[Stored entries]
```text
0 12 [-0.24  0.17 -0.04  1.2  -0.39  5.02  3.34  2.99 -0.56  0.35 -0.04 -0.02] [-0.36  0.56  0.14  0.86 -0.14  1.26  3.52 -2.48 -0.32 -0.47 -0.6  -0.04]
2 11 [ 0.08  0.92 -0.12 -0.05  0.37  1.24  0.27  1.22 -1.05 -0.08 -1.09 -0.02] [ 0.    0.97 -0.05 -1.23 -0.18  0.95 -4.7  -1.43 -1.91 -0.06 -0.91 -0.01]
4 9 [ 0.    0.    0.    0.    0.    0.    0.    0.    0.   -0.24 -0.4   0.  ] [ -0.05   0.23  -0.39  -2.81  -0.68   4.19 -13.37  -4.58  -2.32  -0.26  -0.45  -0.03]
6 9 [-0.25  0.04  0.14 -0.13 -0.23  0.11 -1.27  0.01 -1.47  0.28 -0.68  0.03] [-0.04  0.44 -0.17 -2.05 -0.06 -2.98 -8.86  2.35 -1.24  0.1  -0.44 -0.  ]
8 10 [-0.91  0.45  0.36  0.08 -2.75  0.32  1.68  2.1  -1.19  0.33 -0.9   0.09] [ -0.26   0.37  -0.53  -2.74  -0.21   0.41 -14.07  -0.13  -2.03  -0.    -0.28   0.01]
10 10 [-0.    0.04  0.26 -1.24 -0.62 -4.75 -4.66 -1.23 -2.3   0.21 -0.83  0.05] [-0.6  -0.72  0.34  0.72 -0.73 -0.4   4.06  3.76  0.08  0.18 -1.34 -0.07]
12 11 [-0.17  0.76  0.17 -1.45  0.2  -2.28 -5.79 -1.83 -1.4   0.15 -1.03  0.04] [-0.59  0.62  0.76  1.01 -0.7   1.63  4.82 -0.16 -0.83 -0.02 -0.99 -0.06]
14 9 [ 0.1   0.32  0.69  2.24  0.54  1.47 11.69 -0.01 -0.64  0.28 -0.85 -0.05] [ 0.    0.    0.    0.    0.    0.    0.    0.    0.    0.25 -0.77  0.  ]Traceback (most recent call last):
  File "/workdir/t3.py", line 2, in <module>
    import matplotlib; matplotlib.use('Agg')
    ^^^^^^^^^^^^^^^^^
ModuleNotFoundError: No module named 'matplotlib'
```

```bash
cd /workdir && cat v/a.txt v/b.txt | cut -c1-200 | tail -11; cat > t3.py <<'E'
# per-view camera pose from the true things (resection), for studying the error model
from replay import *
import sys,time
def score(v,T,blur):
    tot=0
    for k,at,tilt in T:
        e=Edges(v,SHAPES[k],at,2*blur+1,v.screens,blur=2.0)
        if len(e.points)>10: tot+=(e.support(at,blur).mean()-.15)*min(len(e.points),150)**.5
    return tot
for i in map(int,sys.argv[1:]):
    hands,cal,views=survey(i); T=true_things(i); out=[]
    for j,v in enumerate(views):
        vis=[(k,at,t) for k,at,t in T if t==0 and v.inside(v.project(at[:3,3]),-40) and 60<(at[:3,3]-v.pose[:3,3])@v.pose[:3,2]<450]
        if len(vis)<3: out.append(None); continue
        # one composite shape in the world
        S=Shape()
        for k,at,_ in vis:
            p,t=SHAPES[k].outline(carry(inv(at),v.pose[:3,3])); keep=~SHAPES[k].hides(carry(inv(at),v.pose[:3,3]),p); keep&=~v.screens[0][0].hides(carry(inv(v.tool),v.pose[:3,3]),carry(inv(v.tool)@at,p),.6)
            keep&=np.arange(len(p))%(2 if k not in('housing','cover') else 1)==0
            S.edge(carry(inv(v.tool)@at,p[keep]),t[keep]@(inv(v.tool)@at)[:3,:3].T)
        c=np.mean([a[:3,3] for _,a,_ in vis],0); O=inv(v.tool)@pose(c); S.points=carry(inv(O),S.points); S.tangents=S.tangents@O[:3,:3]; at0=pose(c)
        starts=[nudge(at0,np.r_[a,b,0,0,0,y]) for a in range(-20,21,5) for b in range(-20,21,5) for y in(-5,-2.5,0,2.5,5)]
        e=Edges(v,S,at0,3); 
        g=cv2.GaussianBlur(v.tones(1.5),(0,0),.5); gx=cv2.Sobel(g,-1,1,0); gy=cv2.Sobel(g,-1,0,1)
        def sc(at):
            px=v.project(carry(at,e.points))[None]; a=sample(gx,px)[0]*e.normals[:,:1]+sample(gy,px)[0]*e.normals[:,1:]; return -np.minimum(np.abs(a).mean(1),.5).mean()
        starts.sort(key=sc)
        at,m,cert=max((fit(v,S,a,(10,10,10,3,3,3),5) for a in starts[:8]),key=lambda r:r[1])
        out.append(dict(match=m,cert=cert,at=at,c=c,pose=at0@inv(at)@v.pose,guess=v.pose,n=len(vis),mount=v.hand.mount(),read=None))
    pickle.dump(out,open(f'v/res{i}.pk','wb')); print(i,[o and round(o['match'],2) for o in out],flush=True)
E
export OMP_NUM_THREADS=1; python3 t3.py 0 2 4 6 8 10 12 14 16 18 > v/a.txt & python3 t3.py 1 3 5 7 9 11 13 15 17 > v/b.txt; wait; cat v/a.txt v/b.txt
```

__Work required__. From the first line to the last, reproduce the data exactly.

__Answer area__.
```text
0 12 [-0.24  0.17 -0.04  1.2  -0.39  5.02  3.34  2.99 -0.56  0.35 -0.04 -0.02] [-0.36  0.56  0.14  0.86 -0.14  1.26  3.52 -2.48 -0.32 -0.47 -0.6  -0.04]
2 11 [ 0.08  0.92 -0.12 -0.05  0.37  1.24  0.27  1.22 -1.05 -0.08 -1.09 -0.02] [ 0.    0.97 -0.05 -1.23 -0.18  0.95 -4.7  -1.43 -1.91 -0.06 -0.91 -0.01]
4 9 [ 0.    0.    0.    0.    0.    0.    0.    0.    0.   -0.24 -0.4   0.  ] [ -0.05   0.23  -0.39  -2.81  -0.68   4.19 -13.37  -4.58  -2.32  -0.26  -0.45  -0.03]
6 9 [-0.25  0.04  0.14 -0.13 -0.23  0.11 -1.27  0.01 -1.47  0.28 -0.68  0.03] [-0.04  0.44 -0.17 -2.05 -0.06 -2.98 -8.86  2.35 -1.24  0.1  -0.44 -0.  ]
8 10 [-0.91  0.45  0.36  0.08 -2.75  0.32  1.68  2.1  -1.19  0.33 -0.9   0.09] [ -0.26   0.37  -0.53  -2.74  -0.21   0.41 -14.07  -0.13  -2.03  -0.    -0.28   0.01]
10 10 [-0.    0.04  0.26 -1.24 -0.62 -4.75 -4.66 -1.23 -2.3   0.21 -0.83  0.05] [-0.6  -0.72  0.34  0.72 -0.73 -0.4   4.06  3.76  0.08  0.18 -1.34 -0.07]
12 11 [-0.17  0.76  0.17 -1.45  0.2  -2.28 -5.79 -1.83 -1.4   0.15 -1.03  0.04] [-0.59  0.62  0.76  1.01 -0.7   1.63  4.82 -0.16 -0.83 -0.02 -0.99 -0.06]
14 9 [ 0.1   0.32  0.69  2.24  0.54  1.47 11.69 -0.01 -0.64  0.28 -0.85 -0.05] [ 0.    0.    0.    0.    0.    0.    0.    0.    0.    0.25 -0.77  0.  ]Traceback (most recent call last):
  File "/workdir/t3.py", line 2, in <module>
    import matplotlib; matplotlib.use('Agg')
    ^^^^^^^^^^^^^^^^^
ModuleNotFoundError: No module named 'matplotlib'
```

```bash
cd /workdir && cat v/a.txt v/b.txt | cut -c1-200 | tail -11; cat > t3.py <<'E'
# per-view camera pose from the true things (resection), for studying the error model
from replay import *
import sys,time
def score(v,T,blur):
    tot=0
    for k,at,tilt in T:
        e=Edges(v,SHAPES[k],at,2*blur+1,v.screens,blur=2.0)
        if len(e.points)>10: tot+=(e.support(at,blur).mean()-.15)*min(len(e.points),150)**.5
    return tot
for i in map(int,sys.argv[1:]):
    hands,cal,views=survey(i); T=true_things(i); out=[]
    for j,v in enumerate(views):
        vis=[(k,at,t) for k,at,t in T if t==0 and v.inside(v.project(at[:3,3]),-40) and 60<(at[:3,3]-v.pose[:3,3])@v.pose[:3,2]<450]
        if len(vis)<3: out.append(None); continue
        # one composite shape in the world
        S=Shape()
        for k,at,_ in vis:
            p,t=SHAPES[k].outline(carry(inv(at),v.pose[:3,3])); keep=~SHAPES[k].hides(carry(inv(at),v.pose[:3,3]),p); keep&=~v.screens[0][0].hides(carry(inv(v.tool),v.pose[:3,3]),carry(inv(v.tool)@at,p),.6)
            keep&=np.arange(len(p))%(2 if k not in('housing','cover') else 1)==0
            S.edge(carry(inv(v.tool)@at,p[keep]),t[keep]@(inv(v.tool)@at)[:3,:3].T)
        c=np.mean([a[:3,3] for _,a,_ in vis],0); O=inv(v.tool)@pose(c); S.points=carry(inv(O),S.points); S.tangents=S.tangents@O[:3,:3]; at0=pose(c)
        starts=[nudge(at0,np.r_[a,b,0,0,0,y]) for a in range(-20,21,5) for b in range(-20,21,5) for y in(-5,-2.5,0,2.5,5)]
        e=Edges(v,S,at0,3); 
        g=cv2.GaussianBlur(v.tones(1.5),(0,0),.5); gx=cv2.Sobel(g,-1,1,0); gy=cv2.Sobel(g,-1,0,1)
        def sc(at):
            px=v.project(carry(at,e.points))[None]; a=sample(gx,px)[0]*e.normals[:,:1]+sample(gy,px)[0]*e.normals[:,1:]; return -np.minimum(np.abs(a).mean(1),.5).mean()
        starts.sort(key=sc)
        at,m,cert=max((fit(v,S,a,(10,10,10,3,3,3),5) for a in starts[:8]),key=lambda r:r[1])
        out.append(dict(match=m,cert=cert,at=at,c=c,pose=at0@inv(at)@v.pose,guess=v.pose,n=len(vis),mount=v.hand.mount(),read=None))
    pickle.dump(out,open(f'v/res{i}.pk','wb')); print(i,[o and round(o['match'],2) for o in out],flush=True)
E
export OMP_NUM_THREADS=1; python3 t3.py 0 2 4 6 8 10 12 14 16 18 > v/a.txt & python3 t3.py 1 3 5 7 9 11 13 15 17 > v/b.txt; wait; cat v/a.txt v/b.txt
```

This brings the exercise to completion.